[Die Einleitung zum gesamten Werkkomplex Vier Lieder op. 12 erscheint im Zusammenhang der vollständigen Edition der Vier Lieder op. 12 in AWG I/5.]
Die Skizzen in A enthalten datierte Verlaufsskizzen zu allen vier Liedern: Aa:SkI/1 (13. Januar 1915), Ab:SkII/1 (10. April 1917), Ac:SkIII/1 und Ac:SkIII/7 (31. Januar 1915) sowie Ae:SkIV/1 (31. März 1917). Darüber hinaus finden sich Skizzen zu einzelnen Stellen.
[Die Einleitung zu Aa:Sk1/1 erscheint im Zusammenhang der vollständigen Edition der Vier Lieder op. 12 in AWG I/5.]
In Aa:SkI/2 werden T. [11]–[12] aus Aa:SkI/1 bzw. T. 10–11 aus B (Nr. I „Der Tag ist vergangen“ [Fassung 1]) neu skizziert, in Aa:SkI/3, Aa:SkI/4 und Aa:SkI/5 weiter modifiziert und zu einer Formulierung gebracht, die T. 10–11 aus C (Nr. I „Der Tag ist vergangen“ [Fassung2]) entspricht. Da T. 10–11 in B offensichtlich zunächst aus Aa:SkI/1 übernommen wurden und Korrekturen in B mit Bleistift auf die Formulierung von Aa:SkI/2 hindeuten, sind Aa:SkI/2–5 offensichtlich erst nach der Niederschrift von B und während oder nach den dort vorhandenen Korrekturen, vermutlich als Arbeitsvorlage für C entstanden.
Aa:SkI/2 übernimmt, wie erwähnt, bestimmte Merkmale der Korrekturen in B, die bei einem gleichbleibenden Metrum (das allerdings weder durch einen Taktstrich vor T. [12] kenntlich gemacht noch durch eine neue Taktartvorzeichnung explizit geändert wird) zu einer Erweiterung der vormals zweitaktigen zu einer dreitaktigen Figur führen.

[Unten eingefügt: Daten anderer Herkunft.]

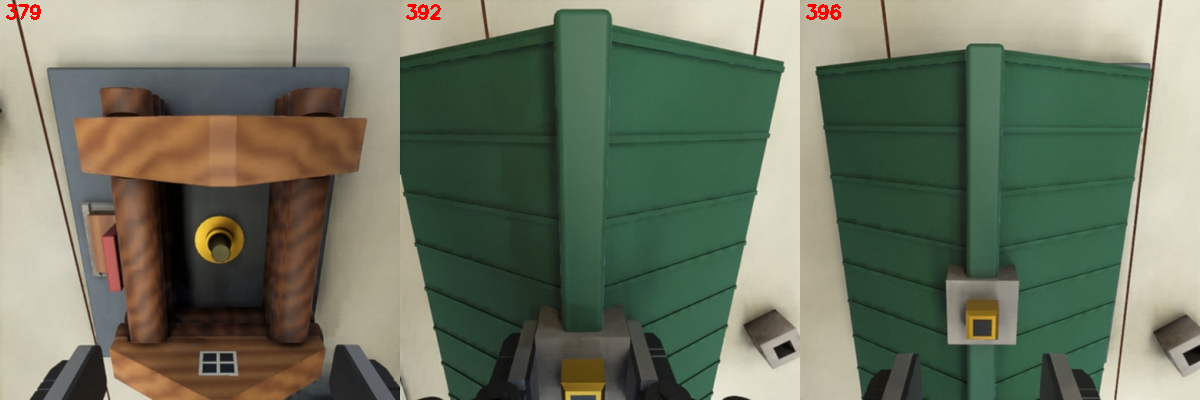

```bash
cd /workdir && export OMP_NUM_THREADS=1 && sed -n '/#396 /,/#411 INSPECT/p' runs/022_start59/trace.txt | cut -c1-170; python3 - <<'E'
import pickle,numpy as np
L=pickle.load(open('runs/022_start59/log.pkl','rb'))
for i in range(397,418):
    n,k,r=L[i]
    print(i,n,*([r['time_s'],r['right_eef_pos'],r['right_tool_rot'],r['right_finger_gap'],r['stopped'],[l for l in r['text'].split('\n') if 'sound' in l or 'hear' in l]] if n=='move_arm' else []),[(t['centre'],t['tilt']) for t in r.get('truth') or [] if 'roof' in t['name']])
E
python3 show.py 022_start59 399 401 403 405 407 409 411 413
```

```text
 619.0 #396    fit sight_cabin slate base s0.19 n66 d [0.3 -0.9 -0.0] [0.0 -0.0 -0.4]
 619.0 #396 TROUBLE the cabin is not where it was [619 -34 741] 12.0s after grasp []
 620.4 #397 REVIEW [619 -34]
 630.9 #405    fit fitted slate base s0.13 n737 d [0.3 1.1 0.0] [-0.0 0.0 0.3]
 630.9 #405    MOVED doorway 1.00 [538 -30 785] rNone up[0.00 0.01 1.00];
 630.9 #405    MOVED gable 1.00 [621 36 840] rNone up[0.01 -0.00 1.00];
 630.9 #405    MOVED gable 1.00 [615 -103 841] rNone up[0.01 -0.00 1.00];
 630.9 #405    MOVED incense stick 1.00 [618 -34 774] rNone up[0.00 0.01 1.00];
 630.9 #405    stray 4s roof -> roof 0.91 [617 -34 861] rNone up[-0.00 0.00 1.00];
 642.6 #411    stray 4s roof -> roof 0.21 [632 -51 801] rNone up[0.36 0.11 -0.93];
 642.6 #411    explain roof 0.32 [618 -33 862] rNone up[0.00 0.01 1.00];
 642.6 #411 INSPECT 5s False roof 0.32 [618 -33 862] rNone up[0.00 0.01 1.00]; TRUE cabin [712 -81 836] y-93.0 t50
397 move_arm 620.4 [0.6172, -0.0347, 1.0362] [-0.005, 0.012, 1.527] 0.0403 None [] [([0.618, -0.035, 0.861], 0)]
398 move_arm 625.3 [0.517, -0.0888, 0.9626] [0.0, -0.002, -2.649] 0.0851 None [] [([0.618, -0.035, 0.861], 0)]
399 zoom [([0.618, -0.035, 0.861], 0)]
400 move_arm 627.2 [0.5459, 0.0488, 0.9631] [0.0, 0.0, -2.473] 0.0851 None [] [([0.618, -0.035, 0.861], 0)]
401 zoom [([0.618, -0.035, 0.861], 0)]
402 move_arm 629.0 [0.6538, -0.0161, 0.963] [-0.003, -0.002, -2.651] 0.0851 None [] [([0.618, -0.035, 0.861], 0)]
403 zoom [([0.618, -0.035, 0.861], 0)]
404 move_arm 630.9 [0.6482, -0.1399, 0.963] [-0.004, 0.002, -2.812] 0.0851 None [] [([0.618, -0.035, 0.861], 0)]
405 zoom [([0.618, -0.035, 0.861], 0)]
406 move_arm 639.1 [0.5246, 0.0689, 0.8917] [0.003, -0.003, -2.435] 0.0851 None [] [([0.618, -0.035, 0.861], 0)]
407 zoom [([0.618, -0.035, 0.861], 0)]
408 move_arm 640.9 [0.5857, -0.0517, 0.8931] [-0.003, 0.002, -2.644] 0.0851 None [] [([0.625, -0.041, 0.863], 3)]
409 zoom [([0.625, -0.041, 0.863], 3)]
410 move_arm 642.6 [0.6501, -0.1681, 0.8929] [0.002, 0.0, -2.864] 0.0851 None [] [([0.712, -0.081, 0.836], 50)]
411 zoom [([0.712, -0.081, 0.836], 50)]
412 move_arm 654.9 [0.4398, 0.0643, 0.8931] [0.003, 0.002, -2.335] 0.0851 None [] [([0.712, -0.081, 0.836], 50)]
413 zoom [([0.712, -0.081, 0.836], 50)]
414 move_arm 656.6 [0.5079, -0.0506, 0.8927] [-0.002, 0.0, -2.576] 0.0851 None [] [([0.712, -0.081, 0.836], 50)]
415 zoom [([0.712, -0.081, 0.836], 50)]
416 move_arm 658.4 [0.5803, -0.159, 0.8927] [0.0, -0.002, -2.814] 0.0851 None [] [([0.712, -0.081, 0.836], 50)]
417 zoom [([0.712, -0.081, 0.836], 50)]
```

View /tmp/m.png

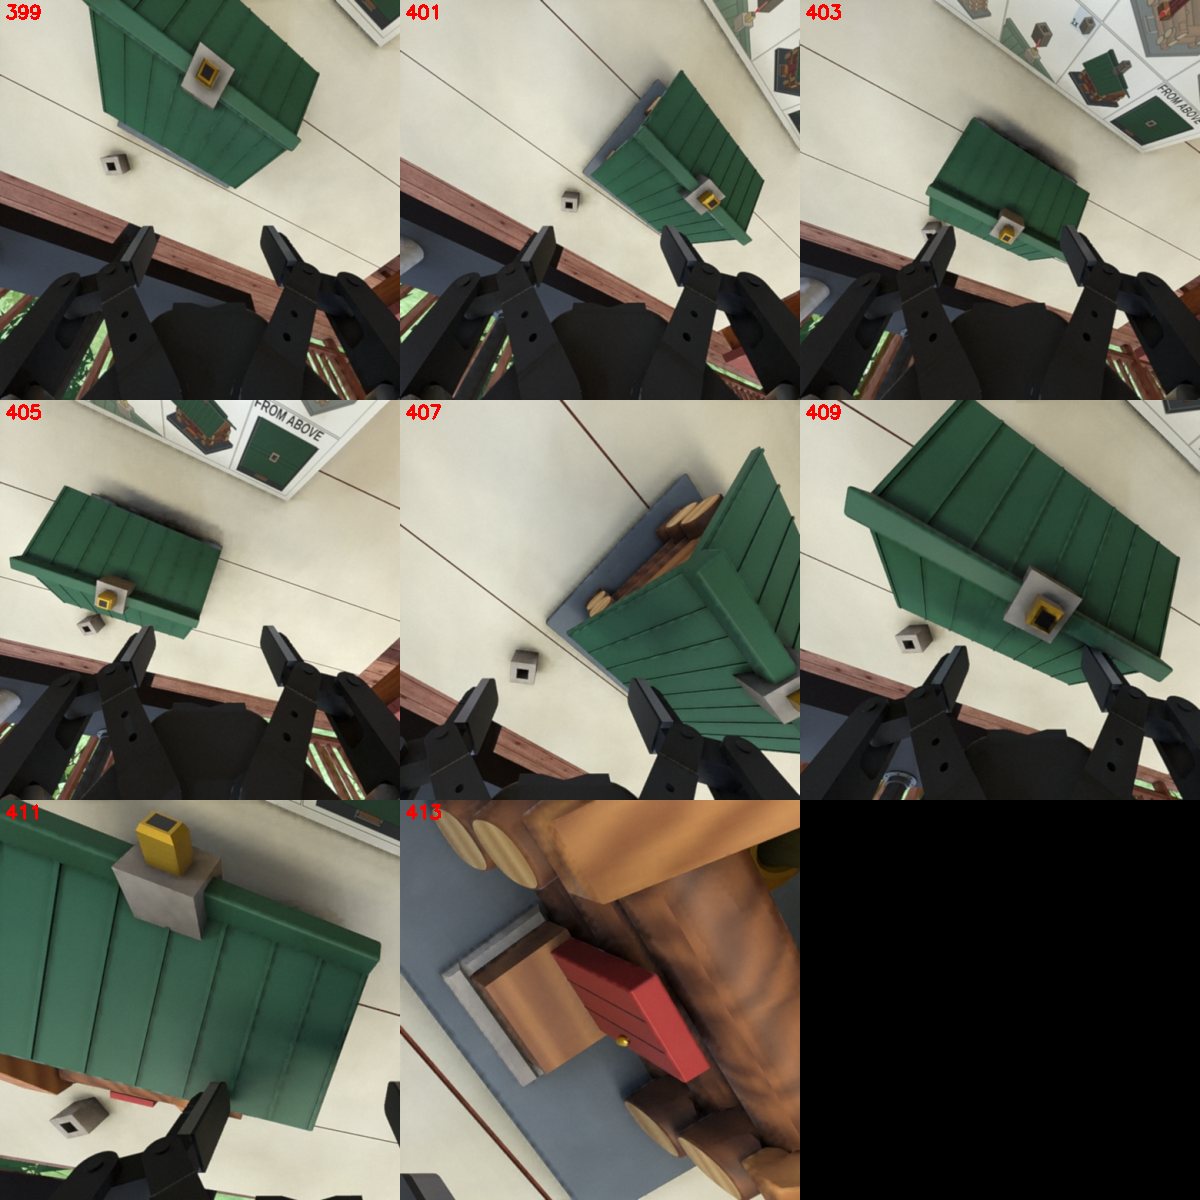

Im Klavier (System 13–12) wird die rhythmische Konstellation der Zweiklänge F/e im unteren System und es1/as1 im oberen System geändert sowie der letzte Zweiklang im unteren System aus Aa:SkI/1 bzw. B (Gis/cis) getilgt.
Aa:SkI/3 verkürzt die Figur wieder zu einer zweitaktigen, wobei in System 11 zunächst die Verlängerung des ersten Tons der Singstimme („e–[wig]“) wie in Aa:SkI/2 tendenziell übernommen, dann in System 12 wieder in die rhythmische Ausgangs-Konfiguration geführt wird. Die Klavierstimme (System 10–9) bringt in der letzten Korrekturschicht bereits die in Aa:SkI/5 formulierte und in C verwendete Variante.
Aa:SkI/4 erprobt weitere diastematische Varianten der zweitaktigen Figur der Singstimme (System 5 und 4) sowie eine rhythmische Modifizierung und Oktavierung des Zweiklangs es/as im Klavier (System 7–6).
Aa:SkI/5 bringt in der letzten Korrekturschicht die in C verwendete Variante.
[Die Einleitungen zu den weiteren Skizzen aus A erscheinen im Zusammenhang der vollständigen Edition der Vier Lieder op. 12 in AWG I/5.]